I decided that if I could help Mr. Moore with Wendy, I would learn everything there was to know about horses, and then I could have a farm one day and raise them in a pasture with a wide-plank fence around it and a house sitting on a hill. I could sit out on the porch with a cup of coffee in the morning and look out at all my land and horses as far as I could see. It would be the kind of perfect square green pasture that you’d drive by in your car and say, “Have you ever seen a prettier farm in your life?” And that would be my farm and I would make a living on it, and besides my own horses, I would take care of other people’s horses and teach children how to ride. When you can see something that clear, it’s not right that you can’t do something to get it.

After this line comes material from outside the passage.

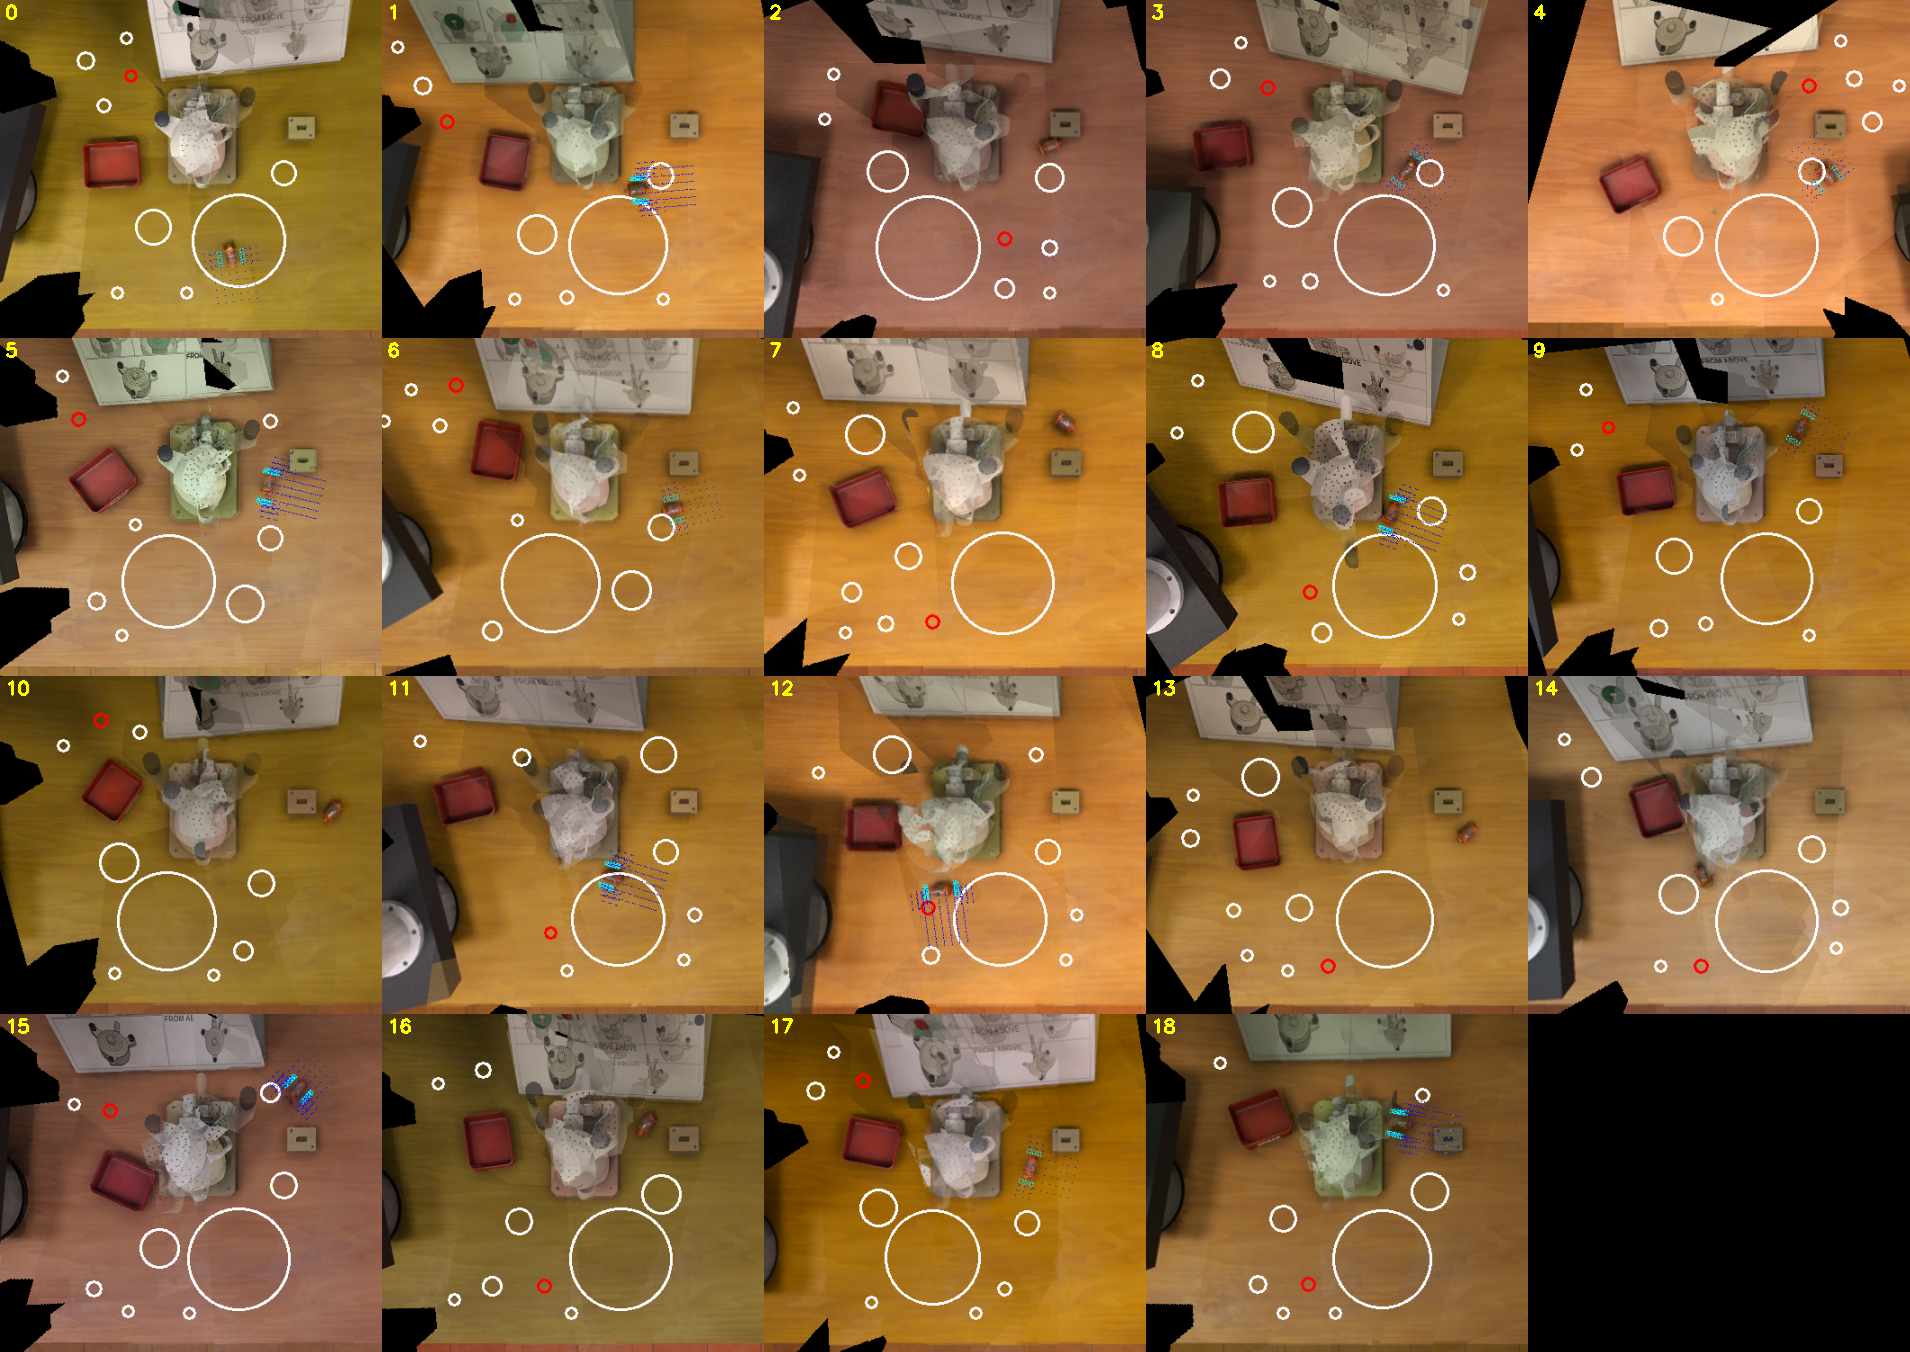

The Moores moved the next winter, before the spring we graduated. They shut up the barn and put the whole farm up for sale. Tammy Moore cried her eyes out when Mr. Moore said he might need to sell Wendy since they didn’t have as much land at the new place. She cried so much she got sick and stopped going to school, so he gave in, but I think he would have anyway because he was nice and would do anything in the world for his only daughter. I had my hopes up at first because they didn’t go that far, just to Sampson County, but that might as well be Atlanta when you don’t have a car. If I could have figured out a way, I would have gone over there and rode Wendy, groomed her and all, but Grandma said that this was exactly what she was talking about, wasting my time on something that I didn’t have one bit of control over, and she said once I graduated I better be able to help with some money around there because she was getting too old to work double shifts waitressing. I listened to her. I had signed up for cosmetology a long time ago because the guidance counselor said it might be suited to me. As long as I went to class for three hours, three times a week, I could be on my way to getting a license. I would just need to do the rest of the course work at the community college and pass an exam. By the end of the next hellish Carolina summer, I was finished and licensed and cutting and teasing up hair at Evelyn’s Beauty Shop on East Main Street. Grandma was as happy as she knew how to be, which wasn’t much. At least there was some more money. The day I walked in with my state license, I don’t know what I was expecting but I felt like showing it to her. Without looking up from her TV Guide she said, “About time we got some more money coming in here. Hope you weren’t expecting a twenty-one gun salute.”